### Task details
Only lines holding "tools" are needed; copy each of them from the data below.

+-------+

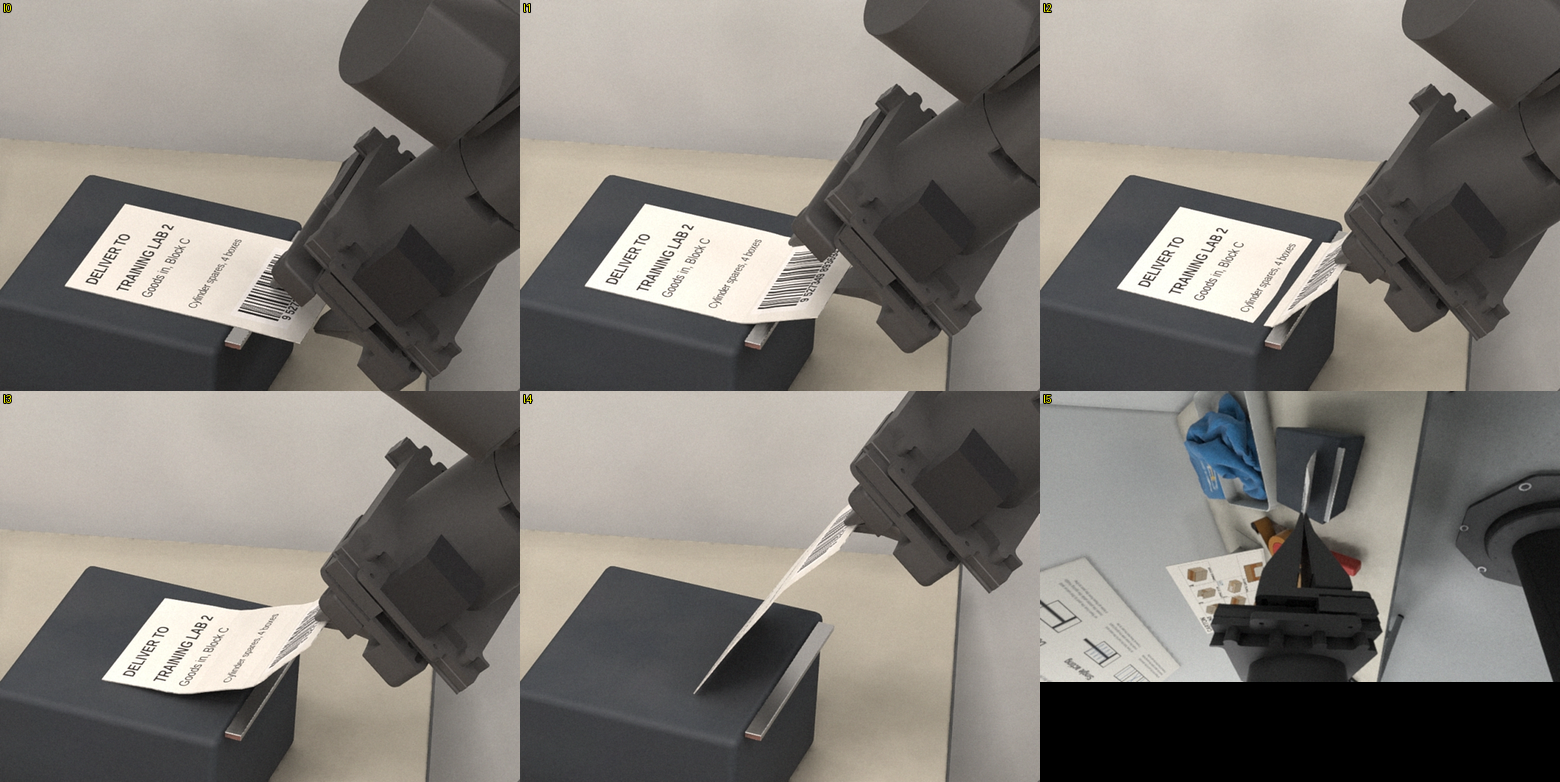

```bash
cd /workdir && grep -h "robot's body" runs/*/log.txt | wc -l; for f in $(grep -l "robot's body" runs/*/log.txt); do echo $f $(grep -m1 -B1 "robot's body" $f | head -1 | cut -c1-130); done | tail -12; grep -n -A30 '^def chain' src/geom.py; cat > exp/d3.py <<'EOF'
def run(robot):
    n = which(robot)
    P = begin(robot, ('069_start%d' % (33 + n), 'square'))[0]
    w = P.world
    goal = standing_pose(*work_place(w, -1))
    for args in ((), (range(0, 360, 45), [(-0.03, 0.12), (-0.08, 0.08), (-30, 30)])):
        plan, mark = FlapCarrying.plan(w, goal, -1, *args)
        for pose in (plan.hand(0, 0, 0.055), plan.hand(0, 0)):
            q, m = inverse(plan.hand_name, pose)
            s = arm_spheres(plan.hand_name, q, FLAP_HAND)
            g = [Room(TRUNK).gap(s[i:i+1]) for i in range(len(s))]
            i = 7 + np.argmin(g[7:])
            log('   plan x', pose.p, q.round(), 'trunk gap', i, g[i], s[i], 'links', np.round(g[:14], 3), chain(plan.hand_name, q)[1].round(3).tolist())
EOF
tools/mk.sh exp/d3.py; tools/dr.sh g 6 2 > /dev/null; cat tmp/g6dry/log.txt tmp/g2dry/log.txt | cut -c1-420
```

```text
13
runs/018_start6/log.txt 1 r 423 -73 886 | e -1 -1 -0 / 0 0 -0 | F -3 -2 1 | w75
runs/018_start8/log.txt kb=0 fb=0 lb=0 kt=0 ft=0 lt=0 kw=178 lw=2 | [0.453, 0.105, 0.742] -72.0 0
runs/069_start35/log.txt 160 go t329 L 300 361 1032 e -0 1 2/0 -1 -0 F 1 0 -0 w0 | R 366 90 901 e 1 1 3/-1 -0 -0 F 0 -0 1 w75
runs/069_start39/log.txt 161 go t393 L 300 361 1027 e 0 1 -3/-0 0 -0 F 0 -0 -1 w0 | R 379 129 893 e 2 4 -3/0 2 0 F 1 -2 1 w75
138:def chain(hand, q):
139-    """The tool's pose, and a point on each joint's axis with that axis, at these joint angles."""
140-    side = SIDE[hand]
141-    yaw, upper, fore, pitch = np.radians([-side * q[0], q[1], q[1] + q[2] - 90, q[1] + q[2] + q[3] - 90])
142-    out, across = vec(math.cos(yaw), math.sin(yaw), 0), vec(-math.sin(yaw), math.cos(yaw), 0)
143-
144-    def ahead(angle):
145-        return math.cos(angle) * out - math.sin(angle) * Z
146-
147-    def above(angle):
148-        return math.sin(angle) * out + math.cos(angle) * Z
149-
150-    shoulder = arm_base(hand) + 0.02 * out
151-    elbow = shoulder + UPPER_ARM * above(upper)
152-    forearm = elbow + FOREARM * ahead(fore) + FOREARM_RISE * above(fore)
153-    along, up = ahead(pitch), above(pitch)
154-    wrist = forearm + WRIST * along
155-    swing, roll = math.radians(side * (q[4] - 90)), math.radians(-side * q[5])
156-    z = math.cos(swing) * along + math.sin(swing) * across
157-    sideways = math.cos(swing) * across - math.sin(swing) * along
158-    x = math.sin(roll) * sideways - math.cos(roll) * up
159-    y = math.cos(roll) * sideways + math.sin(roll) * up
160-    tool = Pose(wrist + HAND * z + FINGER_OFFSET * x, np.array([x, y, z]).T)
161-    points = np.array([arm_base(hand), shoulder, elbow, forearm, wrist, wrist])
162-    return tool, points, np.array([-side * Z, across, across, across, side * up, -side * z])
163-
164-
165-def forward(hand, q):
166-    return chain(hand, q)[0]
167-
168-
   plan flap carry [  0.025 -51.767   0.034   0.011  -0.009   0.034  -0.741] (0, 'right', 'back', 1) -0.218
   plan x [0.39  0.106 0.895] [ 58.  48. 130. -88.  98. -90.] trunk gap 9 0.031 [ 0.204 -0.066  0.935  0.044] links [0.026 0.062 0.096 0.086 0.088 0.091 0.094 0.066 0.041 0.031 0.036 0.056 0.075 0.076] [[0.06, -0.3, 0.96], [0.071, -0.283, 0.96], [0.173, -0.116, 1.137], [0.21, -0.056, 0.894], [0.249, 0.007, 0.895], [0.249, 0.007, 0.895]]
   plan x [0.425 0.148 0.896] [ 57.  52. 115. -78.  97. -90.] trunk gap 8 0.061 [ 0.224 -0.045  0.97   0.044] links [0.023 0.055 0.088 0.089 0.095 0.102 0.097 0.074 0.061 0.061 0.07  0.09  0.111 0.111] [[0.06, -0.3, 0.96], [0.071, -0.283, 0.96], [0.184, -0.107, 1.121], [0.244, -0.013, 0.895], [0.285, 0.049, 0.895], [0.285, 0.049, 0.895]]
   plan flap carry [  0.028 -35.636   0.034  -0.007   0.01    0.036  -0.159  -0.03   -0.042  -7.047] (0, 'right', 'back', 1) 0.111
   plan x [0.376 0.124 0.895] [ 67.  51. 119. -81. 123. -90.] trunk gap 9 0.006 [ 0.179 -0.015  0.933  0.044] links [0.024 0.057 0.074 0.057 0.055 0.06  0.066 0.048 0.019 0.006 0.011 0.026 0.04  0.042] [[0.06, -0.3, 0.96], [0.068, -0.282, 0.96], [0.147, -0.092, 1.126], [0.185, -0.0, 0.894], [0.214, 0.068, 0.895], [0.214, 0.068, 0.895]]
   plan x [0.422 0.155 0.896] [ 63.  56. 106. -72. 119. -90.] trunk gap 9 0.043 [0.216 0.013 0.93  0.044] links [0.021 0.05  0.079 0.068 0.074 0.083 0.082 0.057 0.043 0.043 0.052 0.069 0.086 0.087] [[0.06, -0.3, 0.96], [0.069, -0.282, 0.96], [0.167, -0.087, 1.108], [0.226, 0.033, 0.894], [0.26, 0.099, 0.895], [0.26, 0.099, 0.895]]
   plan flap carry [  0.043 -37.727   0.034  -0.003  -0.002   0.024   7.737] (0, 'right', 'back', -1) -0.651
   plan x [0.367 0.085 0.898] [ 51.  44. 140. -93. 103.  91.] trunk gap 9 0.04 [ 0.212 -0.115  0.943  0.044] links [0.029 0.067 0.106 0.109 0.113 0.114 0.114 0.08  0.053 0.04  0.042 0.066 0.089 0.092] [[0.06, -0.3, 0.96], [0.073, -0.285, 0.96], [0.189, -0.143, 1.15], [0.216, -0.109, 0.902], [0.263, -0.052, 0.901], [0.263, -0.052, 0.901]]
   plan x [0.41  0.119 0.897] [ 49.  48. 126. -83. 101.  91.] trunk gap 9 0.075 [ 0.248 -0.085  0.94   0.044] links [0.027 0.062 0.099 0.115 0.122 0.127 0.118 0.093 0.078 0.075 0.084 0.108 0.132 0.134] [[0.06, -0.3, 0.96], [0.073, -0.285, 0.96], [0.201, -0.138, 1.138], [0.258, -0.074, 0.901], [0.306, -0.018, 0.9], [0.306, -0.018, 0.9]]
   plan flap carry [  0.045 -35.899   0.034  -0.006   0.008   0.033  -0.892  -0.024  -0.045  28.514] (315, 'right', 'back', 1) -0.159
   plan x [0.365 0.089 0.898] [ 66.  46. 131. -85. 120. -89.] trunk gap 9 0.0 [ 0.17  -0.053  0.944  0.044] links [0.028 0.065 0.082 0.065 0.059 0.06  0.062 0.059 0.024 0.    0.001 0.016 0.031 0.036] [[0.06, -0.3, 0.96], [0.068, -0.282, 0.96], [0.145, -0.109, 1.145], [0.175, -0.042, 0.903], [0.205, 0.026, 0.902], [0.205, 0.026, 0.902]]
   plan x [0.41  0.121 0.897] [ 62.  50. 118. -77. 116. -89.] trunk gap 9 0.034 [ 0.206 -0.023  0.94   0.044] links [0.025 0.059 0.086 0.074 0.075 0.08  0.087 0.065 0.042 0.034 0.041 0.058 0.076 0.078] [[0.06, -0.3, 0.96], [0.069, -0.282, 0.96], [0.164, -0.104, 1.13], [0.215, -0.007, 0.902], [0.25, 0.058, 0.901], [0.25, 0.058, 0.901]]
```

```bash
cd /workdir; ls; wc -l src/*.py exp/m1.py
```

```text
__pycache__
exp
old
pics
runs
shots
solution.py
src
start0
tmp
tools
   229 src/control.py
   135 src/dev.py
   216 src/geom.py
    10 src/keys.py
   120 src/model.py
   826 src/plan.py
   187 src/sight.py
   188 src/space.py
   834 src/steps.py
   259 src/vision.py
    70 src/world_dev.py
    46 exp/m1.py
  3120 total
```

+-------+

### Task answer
tools/mk.sh exp/d3.py; tools/dr.sh g 6 2 > /dev/null; cat tmp/g6dry/log.txt tmp/g2dry/log.txt | cut -c1-420
tools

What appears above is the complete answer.